'Nefretin Bir Kanıtı'
Sanatçı Shahzia Sikander, Houston, Teksas'ta bir heykelinin başı kesildikten sonra bu hafta onu onarmayacağını söyledi ve eserin mevcut haliyle "toplumumuza nüfuz eden nefret ve bölünmeyi" anlattığını açıkladı.
Sikander daha önce heykeli olduğu gibi bırakmayı planladığını belirtmiş olsa da, Salı günü Washington Post'ta yayınlanan bir köşe yazısında kararını uzun uzun anlattı. Eserin sergilendiği Houston Üniversitesi'nden baş kesme hakkında bir açıklama daha yapmasını istedi ve baş kesenlerin, o sırada Teksas'ı vuran bir kasırga nedeniyle bu eylemlerinden sıyrılabileceklerini düşünmüş olabileceklerini tahmin ediyor.

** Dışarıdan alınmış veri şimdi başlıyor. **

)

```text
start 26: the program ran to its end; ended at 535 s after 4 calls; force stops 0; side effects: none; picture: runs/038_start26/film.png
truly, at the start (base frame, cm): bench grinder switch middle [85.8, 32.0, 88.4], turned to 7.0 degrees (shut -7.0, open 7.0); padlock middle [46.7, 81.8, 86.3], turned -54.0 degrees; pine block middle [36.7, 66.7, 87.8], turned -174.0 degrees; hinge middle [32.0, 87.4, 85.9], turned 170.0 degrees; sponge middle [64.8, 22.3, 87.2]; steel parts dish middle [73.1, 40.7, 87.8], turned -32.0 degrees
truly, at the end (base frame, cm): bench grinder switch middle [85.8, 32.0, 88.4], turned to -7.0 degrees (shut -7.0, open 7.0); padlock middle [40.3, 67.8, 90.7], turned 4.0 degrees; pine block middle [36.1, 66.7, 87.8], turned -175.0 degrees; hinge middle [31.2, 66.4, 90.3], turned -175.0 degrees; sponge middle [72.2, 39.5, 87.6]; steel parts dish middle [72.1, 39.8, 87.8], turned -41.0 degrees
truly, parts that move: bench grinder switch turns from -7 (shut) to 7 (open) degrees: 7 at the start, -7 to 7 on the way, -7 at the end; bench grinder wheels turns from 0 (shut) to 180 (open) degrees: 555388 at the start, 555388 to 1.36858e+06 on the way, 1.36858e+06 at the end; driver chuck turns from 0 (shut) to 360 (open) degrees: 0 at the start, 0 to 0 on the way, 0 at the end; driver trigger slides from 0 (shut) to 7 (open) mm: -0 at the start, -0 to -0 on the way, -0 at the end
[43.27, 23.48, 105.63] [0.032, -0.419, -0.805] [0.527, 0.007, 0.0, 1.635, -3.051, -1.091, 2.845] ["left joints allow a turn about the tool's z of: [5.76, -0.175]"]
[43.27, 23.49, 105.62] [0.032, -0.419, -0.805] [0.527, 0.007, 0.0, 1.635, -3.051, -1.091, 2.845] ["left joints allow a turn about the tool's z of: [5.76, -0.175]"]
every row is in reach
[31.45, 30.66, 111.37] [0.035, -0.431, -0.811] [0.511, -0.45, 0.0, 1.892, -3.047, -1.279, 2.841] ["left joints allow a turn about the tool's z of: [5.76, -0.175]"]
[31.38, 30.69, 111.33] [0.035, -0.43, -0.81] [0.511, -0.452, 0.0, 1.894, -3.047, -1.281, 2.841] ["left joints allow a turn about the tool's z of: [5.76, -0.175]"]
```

Witness (2023) adlı heykel, bu yılın başlarında kürtaj karşıtı grupların tepkisiyle karşı karşıya kaldı. Bunlardan biri, eserin İbrahimî dinlerle ilişkilendirilen boynuzlu varlıklara gönderme yaptığı için "şeytani" imgeleri desteklediğini iddia etti. Ancak Sikander, bu yılın başlarında "Onlarda şeytani hiçbir şey yok" dedi.
Sikander daha önce, iki sarmal örgüsü olan kadın figürünün, özellikle ABD'de kürtaj haklarını ciddi şekilde kısıtlayan 2022 tarihli Yüksek Mahkeme kararının ardından, "nesiller boyunca kendi bedenlerine sahip olma hakları için topluca mücadele eden kadınların" "ruhuna ve cesaretine" bir övgü olarak tasarlandığını söyledi.
Temmuz ayında Witness heykeli Houston Üniversitesi'nde başı kesilerek idam edildi. Baş kesme işleminin video görüntüleri, olayın Beryl Kasırgası sırasında gecenin bir yarısı gerçekleştiğini gösteriyordu.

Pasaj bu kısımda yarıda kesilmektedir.